Warisan yang dipertahankan kesatuannya oleh Ahli waris (Pasal 189 KHI)

- Ahli waris yang menginginkan supaya dipertahankan kesatuan harta warisan (lahan
pertanian yang luasnya kurang dari 2 hektar), maka lahan pertanian tersebut dimanfaatkan
untuk kepentingan bersama para ahli waris.
- Apabila tidak dimungkinkan karena di antara para ahli waris ada yang memerlukan uang,
maka lahan tersebut dapat dimiliki oleh seorang atau lebih ahli waris yang dengan cara
membayar harganya kepada ahli waris yang berhak sesuai dengan bagiannya masing-
masing.

Wasiat

Syarat wasiat (Pasal 194-196)

1. Telah berumur sekurang-kurangnya 21 tahun, berakal sehat dan tanpa adanya paksaan
dapat mewasiatkan sebagian harta bendanya kepada orang lain atau lembaga.
2. Harta benda yang diwasiatkan harus merupakan hak dari pewasiat.
3. Wasiat dilaksanakan sesudah pewasiat meninggal dunia.
4. Wasiat dilakukan secara lisan dihadapan dua orang saksi, atau tertulis dihadapan dua orang
saksi, atau dihadapan Notaris.
5. Wasiat hanya diperbolehkan sebanyak-banyaknya 1/3 dari harta warisan kecuali apabila
semua ahli waris menyetujui (Pasal 201 KHI)
6. Wasiat kepada ahli waris hanya berlaku bila disetujui oleh semua ahli waris
7. Wasiat harus menyebutkan dengan tegas dan jelas siapa atau lembaga apa yang ditunjuk
akan menerima harta benda yang diwasiatkan.
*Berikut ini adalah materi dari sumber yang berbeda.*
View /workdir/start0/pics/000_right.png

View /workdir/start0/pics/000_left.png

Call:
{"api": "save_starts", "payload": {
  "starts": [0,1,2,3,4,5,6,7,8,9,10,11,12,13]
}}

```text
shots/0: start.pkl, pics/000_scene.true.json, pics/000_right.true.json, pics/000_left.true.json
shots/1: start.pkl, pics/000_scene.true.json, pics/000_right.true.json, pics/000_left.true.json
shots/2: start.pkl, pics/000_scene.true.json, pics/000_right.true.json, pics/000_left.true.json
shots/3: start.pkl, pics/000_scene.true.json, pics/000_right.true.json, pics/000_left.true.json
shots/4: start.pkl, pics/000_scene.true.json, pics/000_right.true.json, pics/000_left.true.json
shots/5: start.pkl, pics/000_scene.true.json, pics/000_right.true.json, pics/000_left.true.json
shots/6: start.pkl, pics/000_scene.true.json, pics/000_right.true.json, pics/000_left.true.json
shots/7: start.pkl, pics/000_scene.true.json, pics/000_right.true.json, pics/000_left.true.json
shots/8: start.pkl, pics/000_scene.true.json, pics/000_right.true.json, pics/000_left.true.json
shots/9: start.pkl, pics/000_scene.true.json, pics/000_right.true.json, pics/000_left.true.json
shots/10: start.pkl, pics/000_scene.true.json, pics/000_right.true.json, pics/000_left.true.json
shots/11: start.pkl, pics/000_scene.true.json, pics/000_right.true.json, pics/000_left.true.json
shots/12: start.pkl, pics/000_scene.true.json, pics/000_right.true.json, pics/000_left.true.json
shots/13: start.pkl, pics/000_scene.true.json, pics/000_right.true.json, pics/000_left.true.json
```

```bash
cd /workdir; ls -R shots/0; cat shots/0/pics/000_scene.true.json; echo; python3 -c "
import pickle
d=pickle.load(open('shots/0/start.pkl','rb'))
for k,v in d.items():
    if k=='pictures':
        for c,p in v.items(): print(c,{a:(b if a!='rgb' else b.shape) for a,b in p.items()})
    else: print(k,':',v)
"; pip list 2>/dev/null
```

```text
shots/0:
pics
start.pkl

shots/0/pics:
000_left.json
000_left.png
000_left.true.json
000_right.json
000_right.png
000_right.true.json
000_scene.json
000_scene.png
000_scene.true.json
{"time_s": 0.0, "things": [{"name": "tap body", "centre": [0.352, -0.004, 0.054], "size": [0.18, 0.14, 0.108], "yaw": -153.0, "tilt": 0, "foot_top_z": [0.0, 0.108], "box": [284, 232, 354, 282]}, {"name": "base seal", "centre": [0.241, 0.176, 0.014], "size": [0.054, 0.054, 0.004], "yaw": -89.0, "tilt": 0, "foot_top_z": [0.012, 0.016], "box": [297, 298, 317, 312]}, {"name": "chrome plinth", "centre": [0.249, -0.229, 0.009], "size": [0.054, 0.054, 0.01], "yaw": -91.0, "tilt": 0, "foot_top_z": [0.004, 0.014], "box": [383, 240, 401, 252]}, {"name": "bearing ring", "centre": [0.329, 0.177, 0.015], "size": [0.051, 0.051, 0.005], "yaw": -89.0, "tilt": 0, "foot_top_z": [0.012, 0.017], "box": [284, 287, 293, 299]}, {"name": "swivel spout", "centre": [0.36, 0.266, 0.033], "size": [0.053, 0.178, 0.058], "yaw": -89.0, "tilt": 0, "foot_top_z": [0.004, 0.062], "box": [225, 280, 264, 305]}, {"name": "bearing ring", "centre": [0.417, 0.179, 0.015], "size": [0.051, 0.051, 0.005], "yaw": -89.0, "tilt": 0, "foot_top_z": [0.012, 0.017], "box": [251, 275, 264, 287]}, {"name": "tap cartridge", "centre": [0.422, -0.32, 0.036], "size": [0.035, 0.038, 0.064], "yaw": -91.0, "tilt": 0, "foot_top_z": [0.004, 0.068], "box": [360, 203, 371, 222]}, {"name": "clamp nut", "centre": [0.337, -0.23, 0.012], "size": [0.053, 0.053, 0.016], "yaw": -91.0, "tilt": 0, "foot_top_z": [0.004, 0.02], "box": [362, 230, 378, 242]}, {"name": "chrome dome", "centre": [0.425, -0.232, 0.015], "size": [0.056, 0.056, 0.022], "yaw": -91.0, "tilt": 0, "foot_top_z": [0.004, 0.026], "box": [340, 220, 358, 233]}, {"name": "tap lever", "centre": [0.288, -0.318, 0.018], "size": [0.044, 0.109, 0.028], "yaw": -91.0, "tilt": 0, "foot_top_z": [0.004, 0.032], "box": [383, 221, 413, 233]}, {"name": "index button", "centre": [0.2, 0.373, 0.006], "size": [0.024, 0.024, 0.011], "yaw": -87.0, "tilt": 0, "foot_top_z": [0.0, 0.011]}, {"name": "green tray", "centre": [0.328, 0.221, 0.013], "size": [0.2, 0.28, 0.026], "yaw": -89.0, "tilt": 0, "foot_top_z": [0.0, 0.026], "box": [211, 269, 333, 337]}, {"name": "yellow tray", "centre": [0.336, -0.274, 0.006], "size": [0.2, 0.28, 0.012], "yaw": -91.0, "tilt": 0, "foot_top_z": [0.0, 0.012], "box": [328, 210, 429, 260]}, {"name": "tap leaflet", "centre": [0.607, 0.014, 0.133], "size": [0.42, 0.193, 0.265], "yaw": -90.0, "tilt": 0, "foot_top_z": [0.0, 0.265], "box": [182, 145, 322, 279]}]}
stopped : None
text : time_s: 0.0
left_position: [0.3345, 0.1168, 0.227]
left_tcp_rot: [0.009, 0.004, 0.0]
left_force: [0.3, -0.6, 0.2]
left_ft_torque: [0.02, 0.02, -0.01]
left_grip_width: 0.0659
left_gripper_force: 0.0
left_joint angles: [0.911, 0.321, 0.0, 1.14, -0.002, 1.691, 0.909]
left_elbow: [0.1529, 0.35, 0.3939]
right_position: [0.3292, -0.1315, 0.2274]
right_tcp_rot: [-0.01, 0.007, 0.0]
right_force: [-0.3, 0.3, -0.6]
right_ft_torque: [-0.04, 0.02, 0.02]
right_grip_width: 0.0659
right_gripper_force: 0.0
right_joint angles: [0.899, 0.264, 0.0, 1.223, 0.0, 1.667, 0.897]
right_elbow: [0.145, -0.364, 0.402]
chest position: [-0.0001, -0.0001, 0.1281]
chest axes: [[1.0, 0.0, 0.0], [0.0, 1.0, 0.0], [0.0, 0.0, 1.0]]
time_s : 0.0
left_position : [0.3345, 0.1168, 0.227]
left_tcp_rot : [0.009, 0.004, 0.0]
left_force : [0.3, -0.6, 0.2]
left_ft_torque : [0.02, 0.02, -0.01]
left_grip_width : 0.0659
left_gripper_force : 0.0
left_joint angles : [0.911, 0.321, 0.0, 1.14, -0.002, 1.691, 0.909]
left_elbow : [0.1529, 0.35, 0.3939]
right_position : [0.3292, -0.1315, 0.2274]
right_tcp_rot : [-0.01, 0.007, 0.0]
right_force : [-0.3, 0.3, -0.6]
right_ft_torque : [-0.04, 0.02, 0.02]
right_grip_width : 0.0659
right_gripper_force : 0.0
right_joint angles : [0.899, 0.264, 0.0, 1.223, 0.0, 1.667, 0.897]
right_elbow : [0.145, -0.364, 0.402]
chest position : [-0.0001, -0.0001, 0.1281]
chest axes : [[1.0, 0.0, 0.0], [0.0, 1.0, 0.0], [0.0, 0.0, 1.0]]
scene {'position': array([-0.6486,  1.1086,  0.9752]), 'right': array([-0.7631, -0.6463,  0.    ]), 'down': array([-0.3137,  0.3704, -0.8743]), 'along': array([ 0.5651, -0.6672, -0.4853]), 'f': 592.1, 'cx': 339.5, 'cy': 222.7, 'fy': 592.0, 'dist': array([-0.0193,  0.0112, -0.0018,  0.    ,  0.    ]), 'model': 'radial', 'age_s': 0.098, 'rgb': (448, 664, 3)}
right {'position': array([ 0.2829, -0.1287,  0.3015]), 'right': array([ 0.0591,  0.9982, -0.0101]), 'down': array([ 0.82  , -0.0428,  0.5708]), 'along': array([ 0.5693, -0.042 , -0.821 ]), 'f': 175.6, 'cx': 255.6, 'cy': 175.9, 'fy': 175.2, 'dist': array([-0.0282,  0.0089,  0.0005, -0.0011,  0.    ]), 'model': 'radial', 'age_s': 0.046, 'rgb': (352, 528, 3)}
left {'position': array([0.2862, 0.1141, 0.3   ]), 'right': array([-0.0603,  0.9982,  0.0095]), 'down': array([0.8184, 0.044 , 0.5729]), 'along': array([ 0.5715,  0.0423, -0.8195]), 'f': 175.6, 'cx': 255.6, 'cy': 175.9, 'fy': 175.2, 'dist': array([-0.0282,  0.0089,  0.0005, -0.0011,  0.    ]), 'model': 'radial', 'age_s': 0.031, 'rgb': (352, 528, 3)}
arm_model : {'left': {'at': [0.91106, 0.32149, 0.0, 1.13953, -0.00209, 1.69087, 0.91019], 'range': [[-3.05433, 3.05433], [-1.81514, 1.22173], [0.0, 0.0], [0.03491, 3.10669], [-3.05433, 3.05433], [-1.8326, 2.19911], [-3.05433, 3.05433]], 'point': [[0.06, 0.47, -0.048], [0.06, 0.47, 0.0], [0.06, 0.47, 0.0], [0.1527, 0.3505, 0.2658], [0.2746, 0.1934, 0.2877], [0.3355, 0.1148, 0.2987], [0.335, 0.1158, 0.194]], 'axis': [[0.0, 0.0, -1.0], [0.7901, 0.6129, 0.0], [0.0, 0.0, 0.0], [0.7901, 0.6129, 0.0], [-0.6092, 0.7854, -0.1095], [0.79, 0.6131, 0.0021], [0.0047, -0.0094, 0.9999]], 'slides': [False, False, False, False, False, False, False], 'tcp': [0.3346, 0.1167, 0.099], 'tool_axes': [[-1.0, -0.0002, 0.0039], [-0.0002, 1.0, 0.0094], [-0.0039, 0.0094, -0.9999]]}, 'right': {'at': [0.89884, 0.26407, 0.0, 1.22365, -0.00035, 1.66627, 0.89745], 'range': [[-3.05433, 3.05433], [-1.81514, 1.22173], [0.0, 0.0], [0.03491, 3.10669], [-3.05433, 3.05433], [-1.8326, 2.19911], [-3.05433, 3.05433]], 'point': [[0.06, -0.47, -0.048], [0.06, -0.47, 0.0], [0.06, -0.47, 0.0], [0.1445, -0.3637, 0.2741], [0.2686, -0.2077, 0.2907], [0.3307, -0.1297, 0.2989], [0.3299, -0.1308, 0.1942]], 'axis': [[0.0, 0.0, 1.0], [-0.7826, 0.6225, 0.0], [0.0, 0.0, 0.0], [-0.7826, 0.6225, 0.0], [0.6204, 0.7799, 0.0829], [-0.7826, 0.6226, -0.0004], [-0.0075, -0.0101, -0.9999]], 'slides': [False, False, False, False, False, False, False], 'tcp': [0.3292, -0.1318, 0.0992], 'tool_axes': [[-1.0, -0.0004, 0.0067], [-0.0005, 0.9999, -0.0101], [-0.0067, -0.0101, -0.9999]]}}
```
Pasal 201 KHI “Apabila wasiat melebihi 1/3 dari warisan, sedangkan ahli waris tidak menyetujuinya
maka hanya dilaksanakan sampai batas 1/3 harta warisan”

Batalnya wasiat (Pasal 197 KHI)

1. Wasiat menjadi batal apabila calon penerima wasiat berdasarkan

putusan Hakim yang telah mempunyai kekuatan hukum tetap dihukum

karena:

a. dipersalahkan telah membunuh atau mencoba membunuh atau menganiaya berat kepada
pewasiat;
b. dipersalahkan secara memfitrnah telah mengajukan pengaduan bahwa pewasiat telah
melakukan sesuatu kejahatan yang diancam hukuman lima tahun penjara atau hukuman
yang lebih berat;
c. dipersalahkan dengan kekerasan atau ancaman mencegah pewasiat untuk membuat atau
mencabut atau merubah wasiat untuk kepentingan calon penerima wasiat;
d. dipersalahkan telah menggelapkan atau merusak atau memalsukan surat wasiat dari
pewasiat.

2. Wasiat menjadi batal apabila orang yang ditunjuk untuk menerima wasiat itu:
a. tidak mengetahui adanya wasiat tersebut sampai meninggal dunia sebelum
meninggalnya pewasiat;
b. mengetahui adanya wasiat tersebut, tapi ia menolak untuk menerimanya;
c. mengetahui adanya wasiat itu, tetapi tidak pernah menyatakan menerima atau menolak
sampai ia meninggal sebelum meninggalnya pewasiat.
d. Wasiat menjadi batal apabila yang diwasiatkan musnah.